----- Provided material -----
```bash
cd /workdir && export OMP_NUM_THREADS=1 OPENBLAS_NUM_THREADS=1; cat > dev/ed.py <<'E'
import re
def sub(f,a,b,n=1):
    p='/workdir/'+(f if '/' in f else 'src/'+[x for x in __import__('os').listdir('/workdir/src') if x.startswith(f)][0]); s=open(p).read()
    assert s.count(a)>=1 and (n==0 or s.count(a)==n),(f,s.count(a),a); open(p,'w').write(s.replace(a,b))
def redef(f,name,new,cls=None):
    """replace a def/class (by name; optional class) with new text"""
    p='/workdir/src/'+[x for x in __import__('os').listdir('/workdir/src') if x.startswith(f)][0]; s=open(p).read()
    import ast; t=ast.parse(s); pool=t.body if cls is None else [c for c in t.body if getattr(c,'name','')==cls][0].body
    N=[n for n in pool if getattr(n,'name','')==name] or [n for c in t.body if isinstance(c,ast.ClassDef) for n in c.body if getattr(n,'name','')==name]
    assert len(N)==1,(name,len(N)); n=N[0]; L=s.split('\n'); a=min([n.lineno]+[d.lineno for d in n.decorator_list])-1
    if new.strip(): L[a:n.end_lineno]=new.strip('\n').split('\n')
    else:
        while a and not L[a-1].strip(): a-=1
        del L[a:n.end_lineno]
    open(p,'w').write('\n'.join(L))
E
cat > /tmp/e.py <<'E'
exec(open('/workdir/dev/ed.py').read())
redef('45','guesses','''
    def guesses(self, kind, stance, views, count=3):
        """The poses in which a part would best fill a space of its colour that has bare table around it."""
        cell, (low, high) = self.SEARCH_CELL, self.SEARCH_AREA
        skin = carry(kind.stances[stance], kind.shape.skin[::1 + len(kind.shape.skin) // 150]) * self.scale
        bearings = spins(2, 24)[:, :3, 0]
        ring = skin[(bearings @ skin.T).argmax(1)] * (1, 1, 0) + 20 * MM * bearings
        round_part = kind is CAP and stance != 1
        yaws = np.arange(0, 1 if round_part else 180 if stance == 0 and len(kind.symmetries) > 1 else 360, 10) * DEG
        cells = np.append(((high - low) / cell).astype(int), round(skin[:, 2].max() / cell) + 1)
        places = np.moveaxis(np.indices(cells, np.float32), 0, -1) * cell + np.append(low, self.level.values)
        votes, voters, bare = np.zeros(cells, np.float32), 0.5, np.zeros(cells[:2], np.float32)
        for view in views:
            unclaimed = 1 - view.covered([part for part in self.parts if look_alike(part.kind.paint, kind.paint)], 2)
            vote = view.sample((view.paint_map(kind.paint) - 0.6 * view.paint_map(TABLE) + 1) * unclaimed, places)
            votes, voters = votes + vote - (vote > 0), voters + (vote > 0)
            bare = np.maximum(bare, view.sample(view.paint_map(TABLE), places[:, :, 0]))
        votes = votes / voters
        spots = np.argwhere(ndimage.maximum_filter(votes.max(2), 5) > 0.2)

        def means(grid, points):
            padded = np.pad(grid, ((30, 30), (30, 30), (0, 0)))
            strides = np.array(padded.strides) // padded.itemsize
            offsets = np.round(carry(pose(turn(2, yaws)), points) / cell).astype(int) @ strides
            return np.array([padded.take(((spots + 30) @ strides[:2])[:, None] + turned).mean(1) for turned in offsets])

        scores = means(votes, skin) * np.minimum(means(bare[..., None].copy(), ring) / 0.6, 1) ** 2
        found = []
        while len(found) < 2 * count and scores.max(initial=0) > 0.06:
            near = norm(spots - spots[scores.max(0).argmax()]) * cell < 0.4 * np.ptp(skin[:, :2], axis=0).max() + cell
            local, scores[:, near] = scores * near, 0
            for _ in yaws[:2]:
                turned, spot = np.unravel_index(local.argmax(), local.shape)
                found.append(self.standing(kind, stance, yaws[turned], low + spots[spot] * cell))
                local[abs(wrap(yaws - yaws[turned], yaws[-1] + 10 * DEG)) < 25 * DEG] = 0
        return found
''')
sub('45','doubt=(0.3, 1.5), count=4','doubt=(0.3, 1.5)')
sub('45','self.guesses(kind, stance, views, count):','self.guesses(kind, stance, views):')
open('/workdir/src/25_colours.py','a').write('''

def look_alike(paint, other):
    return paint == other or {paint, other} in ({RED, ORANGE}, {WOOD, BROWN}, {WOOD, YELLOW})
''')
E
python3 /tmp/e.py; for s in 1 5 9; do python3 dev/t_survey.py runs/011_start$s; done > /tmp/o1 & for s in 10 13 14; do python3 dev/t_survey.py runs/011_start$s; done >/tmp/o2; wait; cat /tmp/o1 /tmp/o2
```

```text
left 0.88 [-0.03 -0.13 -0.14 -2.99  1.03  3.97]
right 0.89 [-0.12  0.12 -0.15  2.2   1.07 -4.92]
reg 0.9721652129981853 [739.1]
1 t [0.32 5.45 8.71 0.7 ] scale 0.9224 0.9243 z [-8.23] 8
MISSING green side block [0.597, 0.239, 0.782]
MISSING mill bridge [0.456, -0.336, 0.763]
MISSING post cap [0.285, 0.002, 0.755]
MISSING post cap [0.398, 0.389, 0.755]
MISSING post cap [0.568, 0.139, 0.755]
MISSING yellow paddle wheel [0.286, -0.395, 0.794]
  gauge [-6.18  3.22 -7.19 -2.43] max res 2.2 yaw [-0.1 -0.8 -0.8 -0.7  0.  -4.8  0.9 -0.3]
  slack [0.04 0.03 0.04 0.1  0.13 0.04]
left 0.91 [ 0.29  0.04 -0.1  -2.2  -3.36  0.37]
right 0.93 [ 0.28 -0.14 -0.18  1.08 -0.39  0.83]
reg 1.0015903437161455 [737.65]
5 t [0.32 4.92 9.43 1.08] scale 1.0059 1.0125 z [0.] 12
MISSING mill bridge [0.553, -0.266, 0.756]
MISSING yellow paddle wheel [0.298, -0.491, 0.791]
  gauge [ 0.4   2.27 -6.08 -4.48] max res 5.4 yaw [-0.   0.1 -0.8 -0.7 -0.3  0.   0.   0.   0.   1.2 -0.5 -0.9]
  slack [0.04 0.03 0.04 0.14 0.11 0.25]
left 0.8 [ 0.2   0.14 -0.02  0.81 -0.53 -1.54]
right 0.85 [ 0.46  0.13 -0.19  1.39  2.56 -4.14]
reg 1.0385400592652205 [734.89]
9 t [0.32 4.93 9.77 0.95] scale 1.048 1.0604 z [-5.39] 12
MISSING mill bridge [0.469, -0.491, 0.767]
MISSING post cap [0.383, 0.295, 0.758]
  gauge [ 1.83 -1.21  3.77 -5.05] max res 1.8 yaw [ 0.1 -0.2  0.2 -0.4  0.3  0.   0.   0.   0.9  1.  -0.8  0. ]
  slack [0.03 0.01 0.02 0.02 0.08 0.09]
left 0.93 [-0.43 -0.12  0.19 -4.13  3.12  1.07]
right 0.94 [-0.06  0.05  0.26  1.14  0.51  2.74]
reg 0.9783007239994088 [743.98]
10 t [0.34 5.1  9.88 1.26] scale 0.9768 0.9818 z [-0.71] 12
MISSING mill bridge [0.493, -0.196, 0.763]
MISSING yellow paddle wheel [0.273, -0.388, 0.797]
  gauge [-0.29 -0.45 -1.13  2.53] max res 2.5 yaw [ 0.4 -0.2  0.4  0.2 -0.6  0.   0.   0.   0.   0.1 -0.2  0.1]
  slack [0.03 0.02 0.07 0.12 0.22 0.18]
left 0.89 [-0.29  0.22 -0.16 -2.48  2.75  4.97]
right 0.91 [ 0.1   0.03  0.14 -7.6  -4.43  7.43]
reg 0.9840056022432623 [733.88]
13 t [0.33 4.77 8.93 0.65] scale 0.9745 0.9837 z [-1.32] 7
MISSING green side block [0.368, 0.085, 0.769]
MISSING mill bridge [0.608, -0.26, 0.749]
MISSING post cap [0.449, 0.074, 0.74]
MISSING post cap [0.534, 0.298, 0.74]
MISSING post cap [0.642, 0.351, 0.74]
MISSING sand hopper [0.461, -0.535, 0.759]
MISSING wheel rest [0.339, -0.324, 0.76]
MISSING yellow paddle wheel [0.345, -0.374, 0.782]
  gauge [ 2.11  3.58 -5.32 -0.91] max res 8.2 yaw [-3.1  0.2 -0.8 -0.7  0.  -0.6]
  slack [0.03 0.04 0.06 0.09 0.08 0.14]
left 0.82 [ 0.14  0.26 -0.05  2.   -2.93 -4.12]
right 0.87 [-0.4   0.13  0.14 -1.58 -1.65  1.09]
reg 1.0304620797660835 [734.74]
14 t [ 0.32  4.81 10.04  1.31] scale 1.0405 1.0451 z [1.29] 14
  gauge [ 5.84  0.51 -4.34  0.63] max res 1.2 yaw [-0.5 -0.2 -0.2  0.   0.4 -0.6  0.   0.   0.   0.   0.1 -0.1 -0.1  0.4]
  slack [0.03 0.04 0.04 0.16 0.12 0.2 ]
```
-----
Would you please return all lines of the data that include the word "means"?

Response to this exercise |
        def means(grid, points):
        scores = means(votes, skin) * np.minimum(means(bare[..., None].copy(), ring) / 0.6, 1) ** 2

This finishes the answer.